Задача прочтения «нового романа» несравнимо более сложная, чем романа традиционного, поскольку здесь ни психологическое единство образа, ни развитие сюжета не могут служить путеводной звездой. Кроме того, модифицируется связь слов в повествовании, приближаясь к поэтическому тексту. Далекие по смыслу, но близкие по своей фонетике слова вступают порой в такие «сильные» взаимоотношения, что могут изменить движение повествования, увести русло романа в сторону. Это тоже включается в игровой элемент, который вносит коррективы в отношения слова и понятия, принятые втрадиционном повествовании, где «означающее» слово преданно льнет к «означаемому» понятию, тогда как здесь «означающие» могут выстроиться в автономные веселые группы, озорничая и кокетничая с оторопевшим читателем. Так через голову классического романа XIX века «новый роман» стремится связаться с игровой традицией Сервантеса, Стерна, интермедиями Шекспира.

Борясь с условностями старой школы, новая школа тут же нагромождает горы новых условностей. Движение к «новому реализму» привело «новый роман» скорее к неонатурализму, к раздроблению мира на множество микромиров, живущих самостоятельной жизнью. У Н.Саррот это дробление получило психологический уклон, определилось «дамскими» поисками выражения тайных, неуловимых движений души, которые она назвала «тропизмами». «Тропизмы» не замкнули текст писательницы (он не стал «вещью в себе»), поскольку они рождены преимущественно столкновением с внешней реальностью, однако «кубистическая» атомизация страсти, утрата «цельности» повествования ослабляет саму страсть, делает ее несколько вялой и «теоретической».

Хотя «новый роман» несводим к привычным формам повествования, при внимательном чтении в нем зачастую можно обнаружить следы и обломки привычных форм: расплывчатые, неясные пятна, которые когда-то именовались героями, и даже нечто похожее на интригу.

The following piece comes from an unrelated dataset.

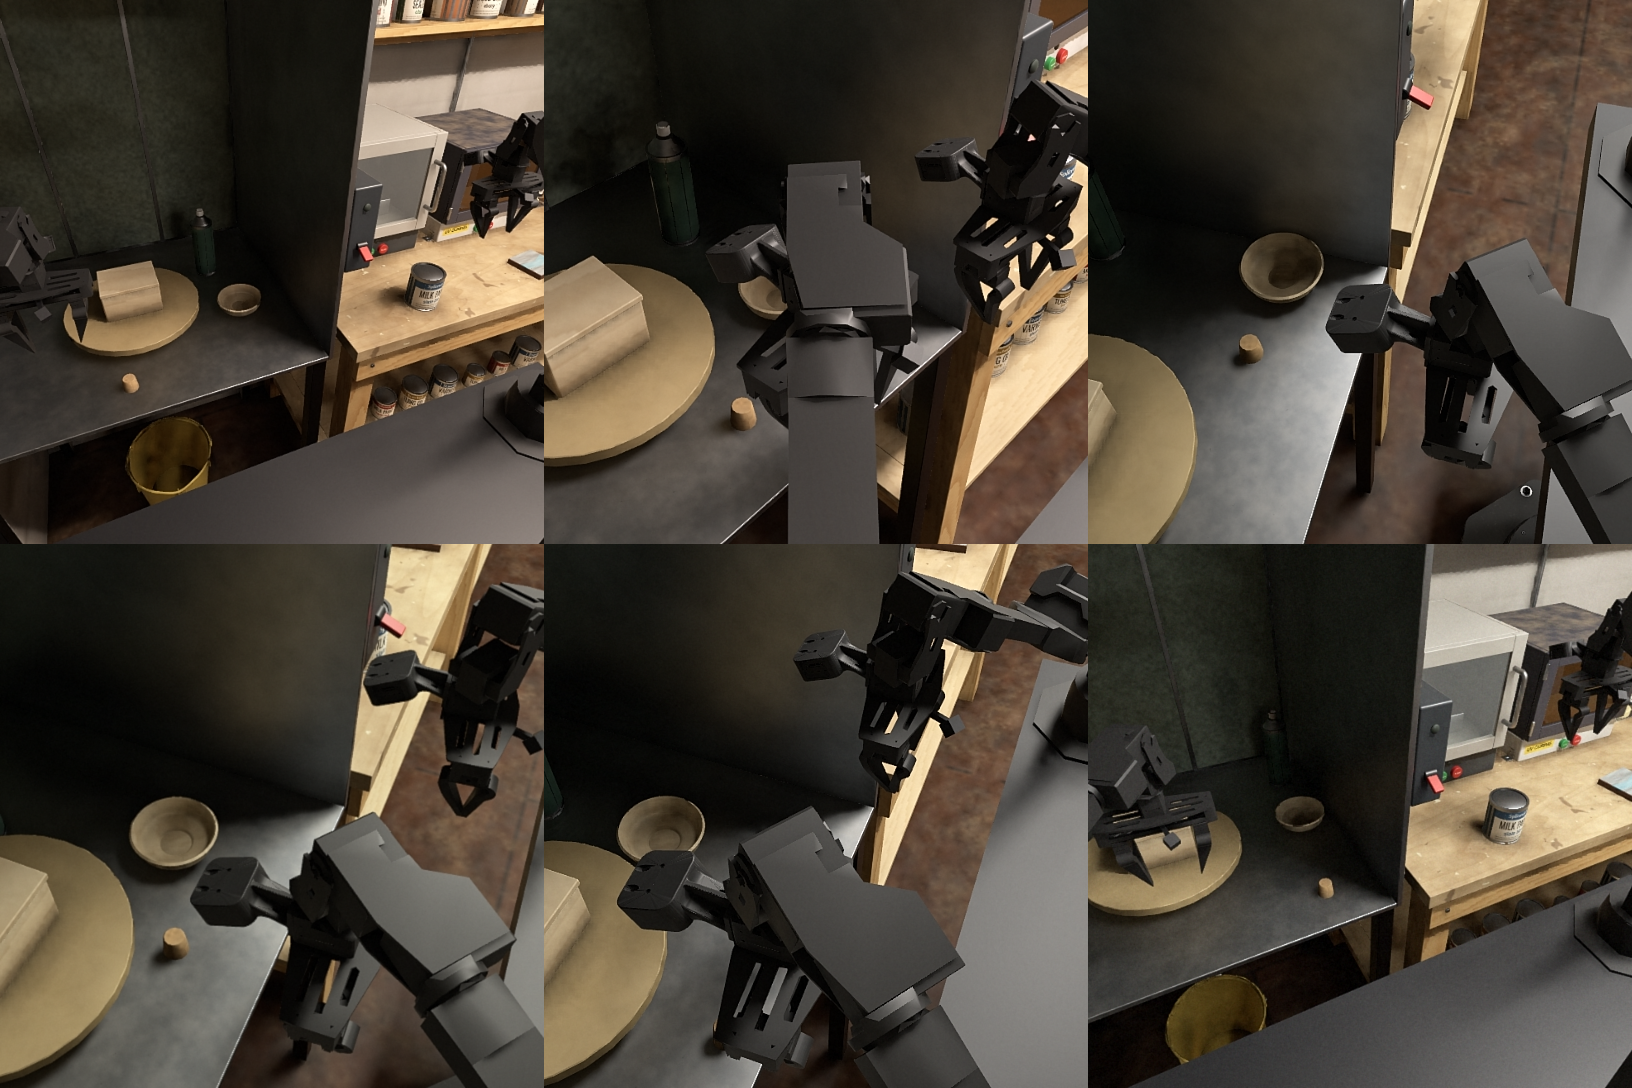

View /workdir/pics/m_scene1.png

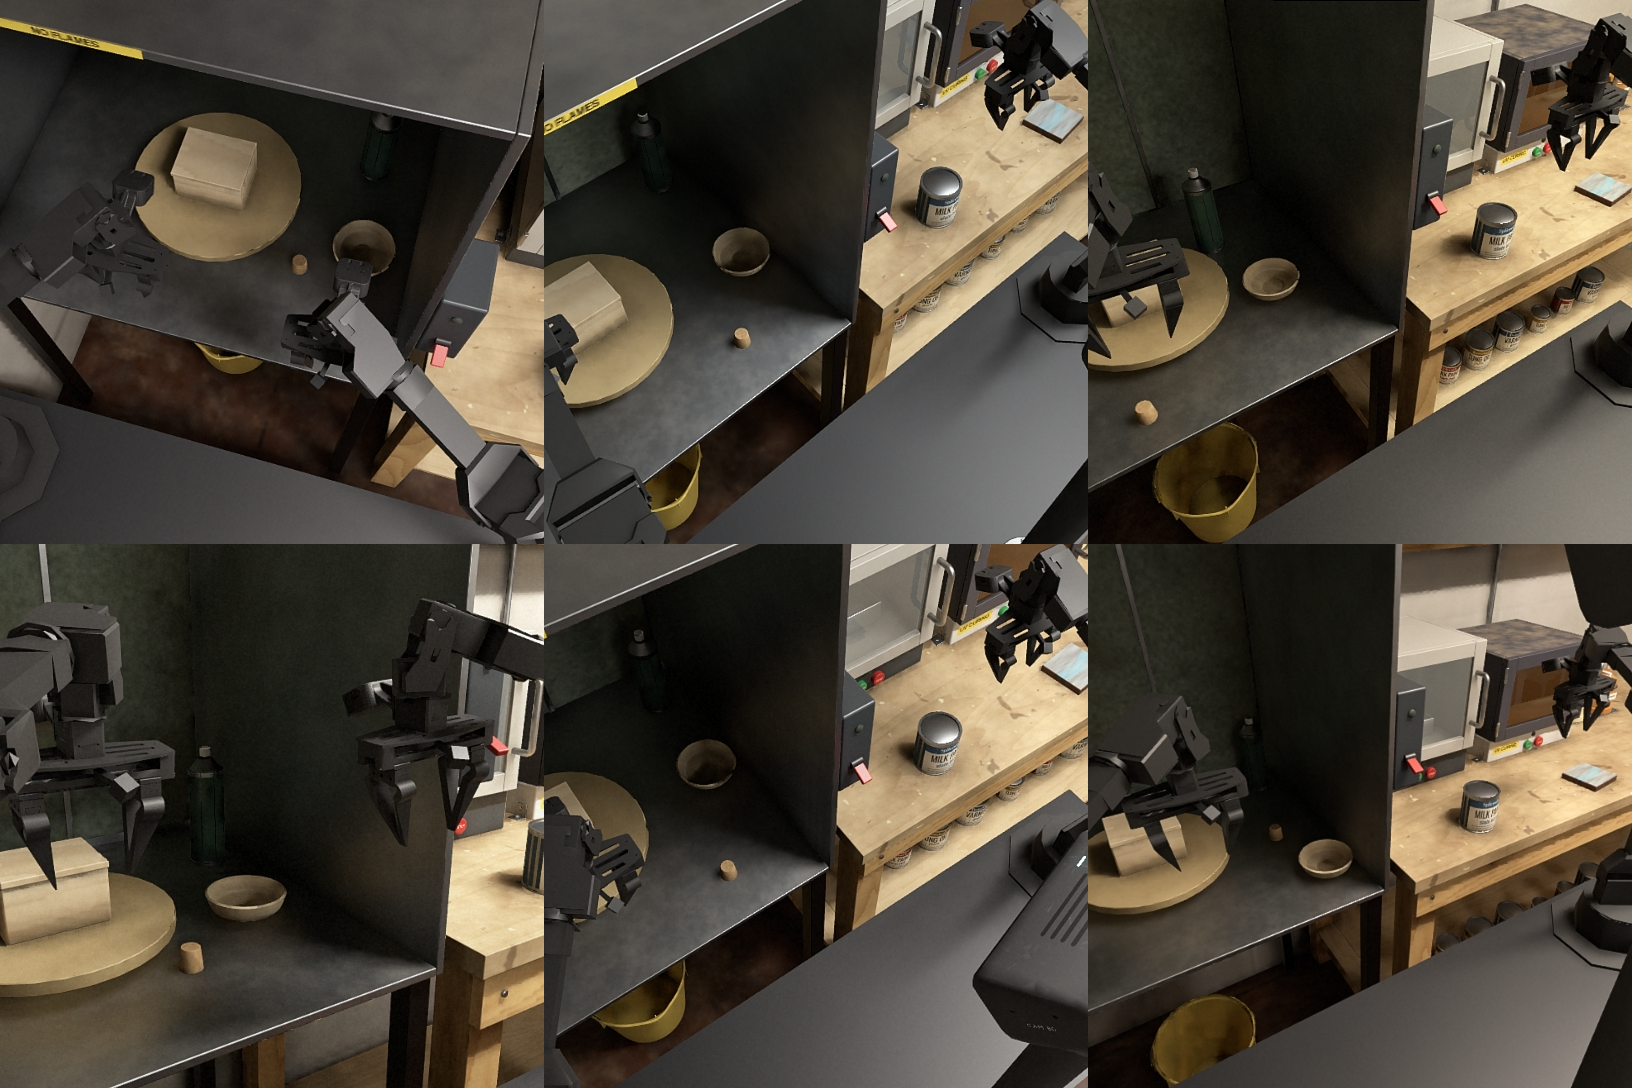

Французского читателя привлек к проблемам новой школы роман М.Бютора «Изменение», который получил в 1957 году одну из наиболее престижных премий года. Однако его расхождения с традиционным «письмом» были еще недостаточно значительны. Правда, уже и здесь чувствовалась более зыбкая, более «интровертная», нежели в реалистической прозе, основа романа.

Радикальное изменение обозначилось у А.Робб-Грийе. Его роман «В лабиринте» достоин своего названия и подобен хорошей головоломке. Первоначально в своей прозе Робб-Грийе выступил против «слишком человеческого» элемента в литературе, словно борясь с человеческим «засильем» в мире, против очеловечивания природы, за разделение между человеком и вещью, за самостоятельное значение вещного мира.